| % File src/library/stats/man/SSasymp.Rd |
| % Part of the R package, https://www.R-project.org |
| % Copyright 1995-2017 R Core Team |
| % Distributed under GPL 2 or later |
| |
| \name{SSasymp} |
| \encoding{UTF-8} |
| \title{Self-Starting Nls Asymptotic Regression Model} |
| \usage{ |
| SSasymp(input, Asym, R0, lrc) |
| } |
| \alias{SSasymp} |
| \arguments{ |
| \item{input}{a numeric vector of values at which to evaluate the model.} |
| \item{Asym}{a numeric parameter representing the horizontal asymptote on |
| the right side (very large values of \code{input}).} |
| \item{R0}{a numeric parameter representing the response when |
| \code{input} is zero.} |
| \item{lrc}{a numeric parameter representing the natural logarithm of |
| the rate constant.} |
| } |
| \description{ |
| This \code{selfStart} model evaluates the asymptotic regression |
| function and its gradient.

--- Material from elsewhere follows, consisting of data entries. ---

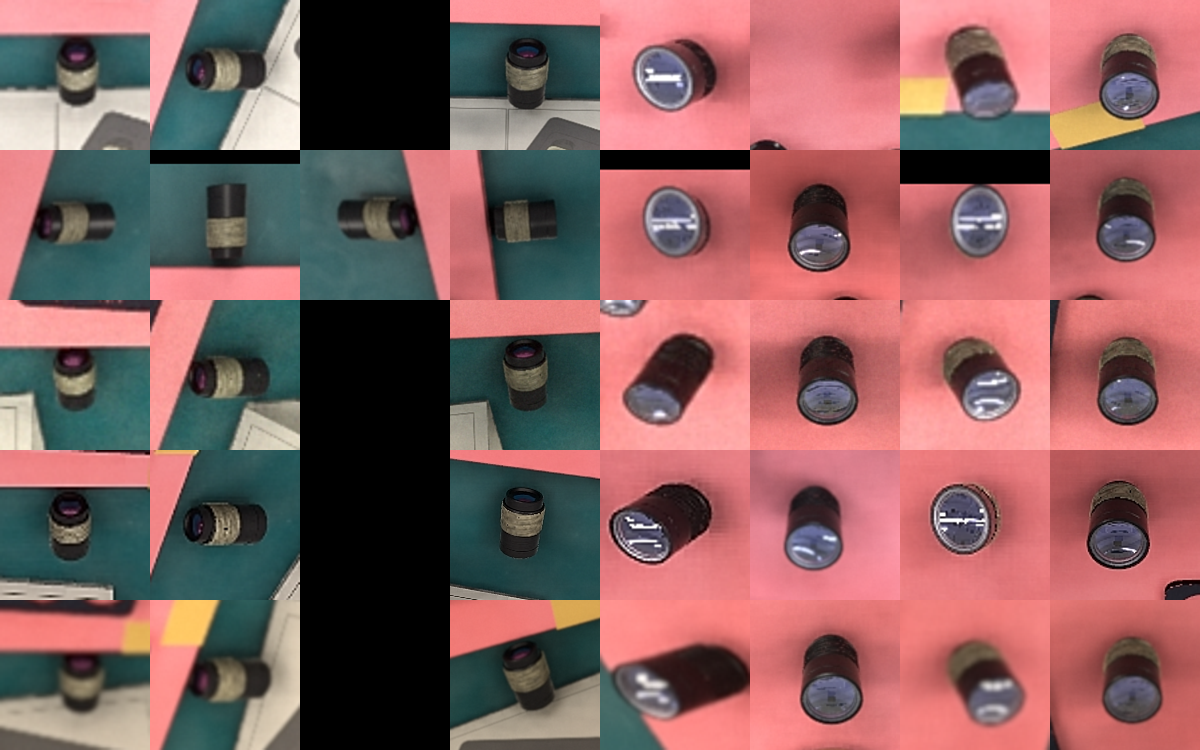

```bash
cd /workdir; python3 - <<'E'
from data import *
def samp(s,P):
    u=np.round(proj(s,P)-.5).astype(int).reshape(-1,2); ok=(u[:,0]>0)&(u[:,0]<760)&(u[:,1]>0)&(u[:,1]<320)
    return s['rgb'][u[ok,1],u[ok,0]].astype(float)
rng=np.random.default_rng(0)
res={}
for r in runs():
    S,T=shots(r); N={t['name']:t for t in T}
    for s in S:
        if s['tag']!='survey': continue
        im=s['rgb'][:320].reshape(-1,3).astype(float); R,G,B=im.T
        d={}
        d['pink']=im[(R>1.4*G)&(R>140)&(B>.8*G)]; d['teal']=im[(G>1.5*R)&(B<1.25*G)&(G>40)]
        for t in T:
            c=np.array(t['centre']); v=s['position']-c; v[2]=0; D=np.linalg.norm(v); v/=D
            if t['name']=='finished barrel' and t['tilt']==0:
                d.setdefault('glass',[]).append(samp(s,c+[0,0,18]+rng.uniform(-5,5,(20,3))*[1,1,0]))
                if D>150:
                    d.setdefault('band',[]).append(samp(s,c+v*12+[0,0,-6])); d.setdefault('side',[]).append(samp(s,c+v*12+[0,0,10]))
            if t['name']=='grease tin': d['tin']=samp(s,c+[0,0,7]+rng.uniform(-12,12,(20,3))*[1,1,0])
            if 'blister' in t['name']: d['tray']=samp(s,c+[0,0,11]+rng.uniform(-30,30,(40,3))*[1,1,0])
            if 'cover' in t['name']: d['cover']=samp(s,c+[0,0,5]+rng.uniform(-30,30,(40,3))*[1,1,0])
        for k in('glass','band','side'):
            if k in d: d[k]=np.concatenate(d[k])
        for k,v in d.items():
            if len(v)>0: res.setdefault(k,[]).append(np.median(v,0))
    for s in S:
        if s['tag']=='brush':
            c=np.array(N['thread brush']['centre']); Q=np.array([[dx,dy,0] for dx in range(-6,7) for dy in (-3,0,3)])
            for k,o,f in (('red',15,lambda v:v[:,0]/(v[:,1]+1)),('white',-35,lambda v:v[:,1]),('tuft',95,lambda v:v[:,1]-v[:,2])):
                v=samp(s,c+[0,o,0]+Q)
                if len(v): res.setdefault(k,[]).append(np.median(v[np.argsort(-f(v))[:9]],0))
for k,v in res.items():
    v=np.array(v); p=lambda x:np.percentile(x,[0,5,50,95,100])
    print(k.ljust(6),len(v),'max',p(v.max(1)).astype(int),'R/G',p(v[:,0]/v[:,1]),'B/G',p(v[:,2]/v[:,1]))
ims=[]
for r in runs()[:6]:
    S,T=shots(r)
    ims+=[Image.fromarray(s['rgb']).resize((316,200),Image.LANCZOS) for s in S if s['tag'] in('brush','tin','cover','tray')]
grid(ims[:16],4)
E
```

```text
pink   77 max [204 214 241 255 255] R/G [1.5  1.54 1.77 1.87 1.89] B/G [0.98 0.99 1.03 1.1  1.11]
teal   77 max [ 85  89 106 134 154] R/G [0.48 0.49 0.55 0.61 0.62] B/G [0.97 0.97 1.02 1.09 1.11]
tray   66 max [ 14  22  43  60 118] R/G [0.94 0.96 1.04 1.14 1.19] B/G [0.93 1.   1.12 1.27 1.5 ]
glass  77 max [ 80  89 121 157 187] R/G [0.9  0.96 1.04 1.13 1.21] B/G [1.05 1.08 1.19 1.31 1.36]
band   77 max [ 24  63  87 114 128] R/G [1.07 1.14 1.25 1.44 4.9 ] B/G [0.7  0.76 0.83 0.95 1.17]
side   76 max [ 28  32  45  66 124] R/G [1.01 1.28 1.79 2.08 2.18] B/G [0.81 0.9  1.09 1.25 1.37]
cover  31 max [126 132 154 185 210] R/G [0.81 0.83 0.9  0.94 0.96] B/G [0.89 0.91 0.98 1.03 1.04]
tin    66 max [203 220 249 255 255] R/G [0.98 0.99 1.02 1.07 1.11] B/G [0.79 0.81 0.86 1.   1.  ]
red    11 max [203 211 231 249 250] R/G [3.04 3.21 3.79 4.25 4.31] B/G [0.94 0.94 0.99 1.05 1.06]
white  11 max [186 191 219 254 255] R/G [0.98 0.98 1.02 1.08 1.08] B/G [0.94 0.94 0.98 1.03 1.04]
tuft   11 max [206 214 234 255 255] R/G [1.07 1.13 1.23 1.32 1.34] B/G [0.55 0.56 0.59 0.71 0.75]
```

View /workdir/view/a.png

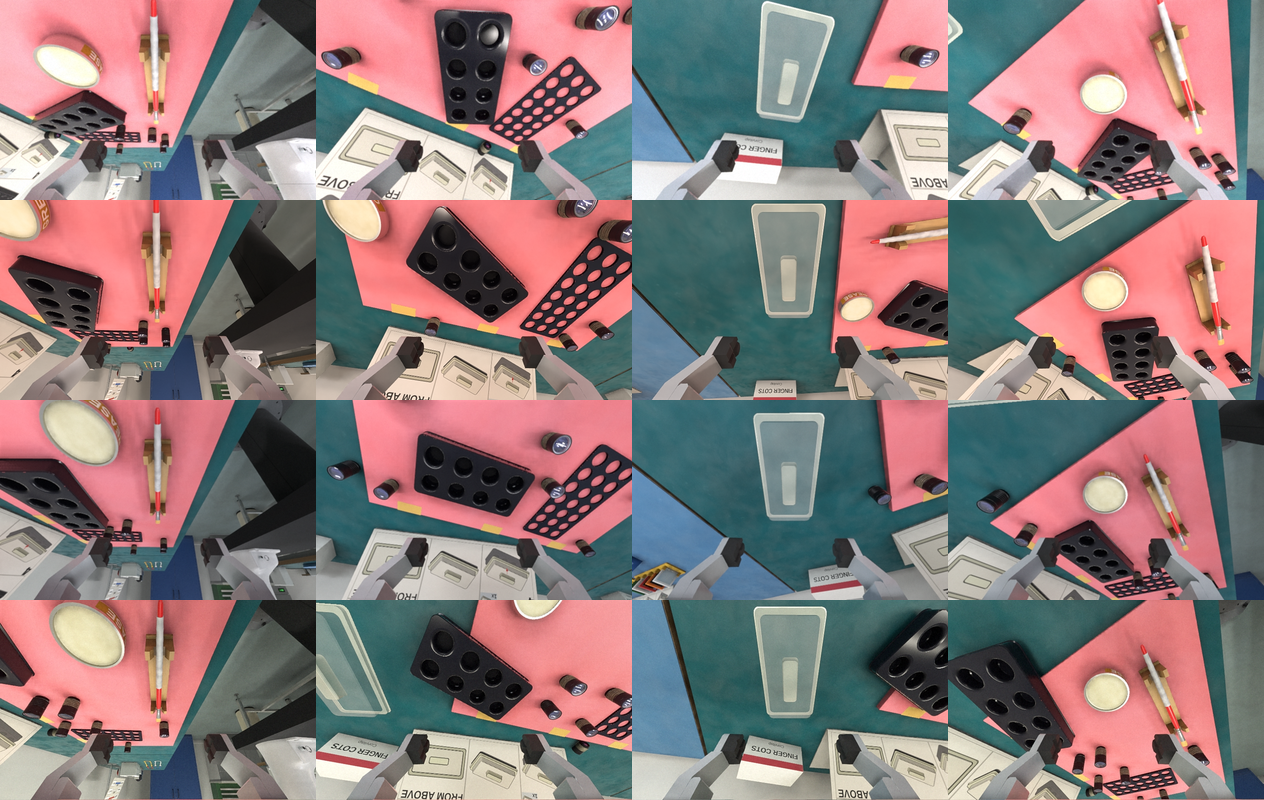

It has an \code{initial} attribute that |
| will evaluate initial estimates of the parameters \code{Asym}, \code{R0}, |
| and \code{lrc} for a given set of data. |
| |
| Note that \code{\link{SSweibull}()} generalizes this asymptotic model |
| with an extra parameter. |
| } |
| \value{ |
| a numeric vector of the same length as \code{input}. It is the value of |
| the expression \code{Asym+(R0-Asym)*exp(-exp(lrc)*input)}. If all of |
| the arguments \code{Asym}, \code{R0}, and \code{lrc} are |
| names of objects, the gradient matrix with respect to these names is |
| attached as an attribute named \code{gradient}. |
| } |
| \author{\enc{José}{Jose} Pinheiro and Douglas Bates} |
| \seealso{ |
| \code{\link{nls}}, \code{\link{selfStart}} |
| } |
| \examples{ |
| \dontshow{options(show.nls.convergence=FALSE)} |
| Lob.329 <- Loblolly[ Loblolly$Seed == "329", ] |
| SSasymp( Lob.329$age, 100, -8.5, -3.2 ) # response only |
| local({ |
| Asym <- 100 ; resp0 <- -8.5 ; lrc <- -3.2 |
| SSasymp( Lob.329$age, Asym, resp0, lrc) # response _and_ gradient |
| }) |
| getInitial(height ~ SSasymp( age, Asym, resp0, lrc), data = Lob.329) |
| ## Initial values are in fact the converged values |
| fm1 <- nls(height ~ SSasymp( age, Asym, resp0, lrc), data = Lob.329) |
| summary(fm1) |
| |
| ## Visualize the SSasymp() model parametrization : |
| |
| xx <- seq(-.3, 5, length.out = 101) |
| ## Asym + (R0-Asym) * exp(-exp(lrc)* x) : |
| yy <- 5 - 4 * exp(-xx / exp(3/4)) |
| stopifnot( all.equal(yy, SSasymp(xx, Asym = 5, R0 = 1, lrc = -3/4)) ) |
| require(graphics) |
| op <- par(mar = c(0, .2, 4.1, 0)) |
| plot(xx, yy, type = "l", axes = FALSE, ylim = c(0,5.2), xlim = c(-.3, 5), |
| xlab = "", ylab = "", lwd = 2, |
| main = quote("Parameters in the SSasymp model " ~ |
| {f[phi](x) == phi[1] + (phi[2]-phi[1])*~e^{-e^{phi[3]}*~x}})) |
| mtext(quote(list(phi[1] == "Asym", phi[2] == "R0", phi[3] == "lrc"))) |
| usr <- par("usr") |
| arrows(usr[1], 0, usr[2], 0, length = 0.1, angle = 25) |
| arrows(0, usr[3], 0, usr[4], length = 0.1, angle = 25) |
| text(usr[2] - 0.2, 0.1, "x", adj = c(1, 0)) |
| text( -0.1, usr[4], "y", adj = c(1, 1)) |
| abline(h = 5, lty = 3) |
| arrows(c(0.35, 0.65), 1, |
| c(0 , 1 ), 1, length = 0.08, angle = 25); text(0.5, 1, quote(1)) |
| y0 <- 1 + 4*exp(-3/4) ; t.5 <- log(2) / exp(-3/4) ; AR2 <- 3 # (Asym + R0)/2 |
| segments(c(1, 1), c( 1, y0), |
| c(1, 0), c(y0, 1), lty = 2, lwd = 0.75) |
| text(1.1, 1/2+y0/2, quote((phi[1]-phi[2])*e^phi[3]), adj = c(0,.5)) |
| axis(2, at = c(1,AR2,5), labels= expression(phi[2], frac(phi[1]+phi[2],2), phi[1]), |
| pos=0, las=1) |
| arrows(c(.6,t.5-.6), AR2, |
| c(0, t.5 ), AR2, length = 0.08, angle = 25) |
| text( t.5/2, AR2, quote(t[0.5])) |
| text( t.5 +.4, AR2, |
| quote({f(t[0.5]) == frac(phi[1]+phi[2],2)}~{} \%=>\% {}~~ |
| {t[0.5] == frac(log(2), e^{phi[3]})}), adj = c(0, 0.5)) |
| par(op) |
| } |
| \keyword{models} |